En este contexto, introdujo el concepto de implantes híbridos, con una zona coronal mecanizada o microrugosa y una zona apical rugosa, diseñados para optimizar la osteointegración y, al mismo tiempo, reducir la susceptibilidad a la infección. Estudios preclínicos muestran que en implantes híbridos la interleucina 1 beta disminuye de forma significativa en modelos de periimplantitis experimental.

«Tenemos en nuestras manos parar la pérdida de hueso progresiva«, afirmó, defendiendo la incorporación de implantes híbridos como parte de la odontología contemporánea. Además, señaló que «la selección del implante debe buscar sistemas que eviten la microfiltración bacteriana«, un factor decisivo para mantener la salud periimplantaria tanto en alveolos cicatrizados como frescos.

Cirugía en pacientes susceptibles a periimplantitis con regeneración

En el mismo bloque científico, la Dra. Ana Molina, EFP Board y Máster UCM de Periodoncia e implantes dentales, abordó el desafío de la cirugía en pacientes susceptibles a periimplantitis con regeneración. Recordó que el 43% de los pacientes desarrolla mucositis periimplantaria, primer paso hacia la periimplantitis, y que hasta un 22% puede llegar a desarrollar la enfermedad.
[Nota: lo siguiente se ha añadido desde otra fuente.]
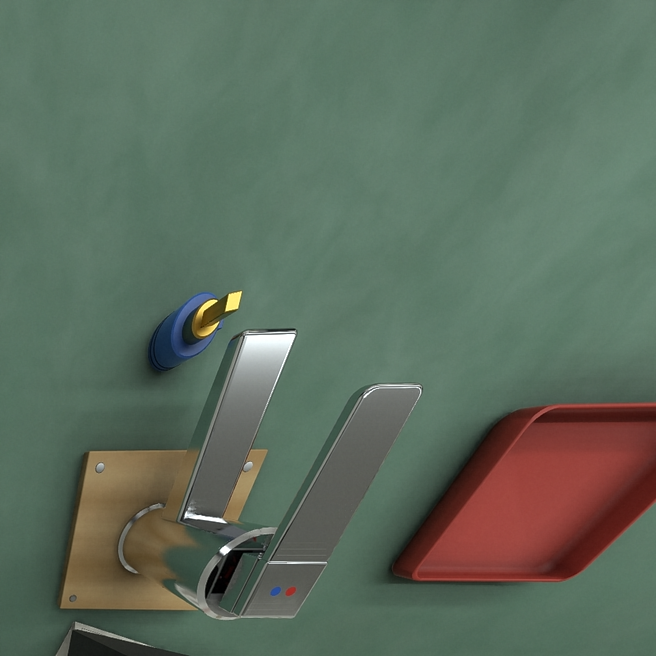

Entre los factores de riesgo identificados destacó el biofilm, los antecedentes de periodontitis crónica y la falta de mantenimiento regular. Además, señaló otros indicadores de riesgo «que se dan a la vez pero no se sabe si tienen relación causal» como el tabaco, la diabetes, la ausencia de mucosa queratinizada, los restos de cemento y la inaccesibilidad a la higiene.

Desde el punto de vista quirúrgico, la Dra. Molina subrayó que la regeneración ósea horizontal simultánea a la colocación del implante ofrece tasas de supervivencia del 97,6%, aunque suele dejar defectos residuales de alrededor de 1 mm en un 20% de los casos.

En situaciones con disponibilidad ósea inadecuada, la Dra. Ana Molina recomendó llevar a cabo la regeneración previa a la colocación del implante

La Dra. Molina compartió una serie de recomendaciones clínicas. Así, indicó que los implantes deben colocarse en una posición protésicamente guiada y rodeados circunferencialmente de hueso. «Idealmente debe haber 1,5mm de hueso alrededor de implantes, si bien estas dimensiones pueden verse influenciadas por factores relacionados con el implante, la mucosa que lo rodea y la futura prótesis«, explicó. En situaciones con disponibilidad ósea inadecuada, recomendó llevar a cabo la regeneración previa a la colocación del implante, que permite mayores ganancias óseas y una planificación más segura.

Finalmente, insistió en la importancia del tejido blando, recomendando una banda mínima de 2 mm de mucosa queratinizada, ya que su ausencia se asocia a mayor dificultad para la higiene, inflamación y pérdida ósea temprana. «No solo hay que mirar el escáner, sino también el aspecto clínico del paciente», concluyó.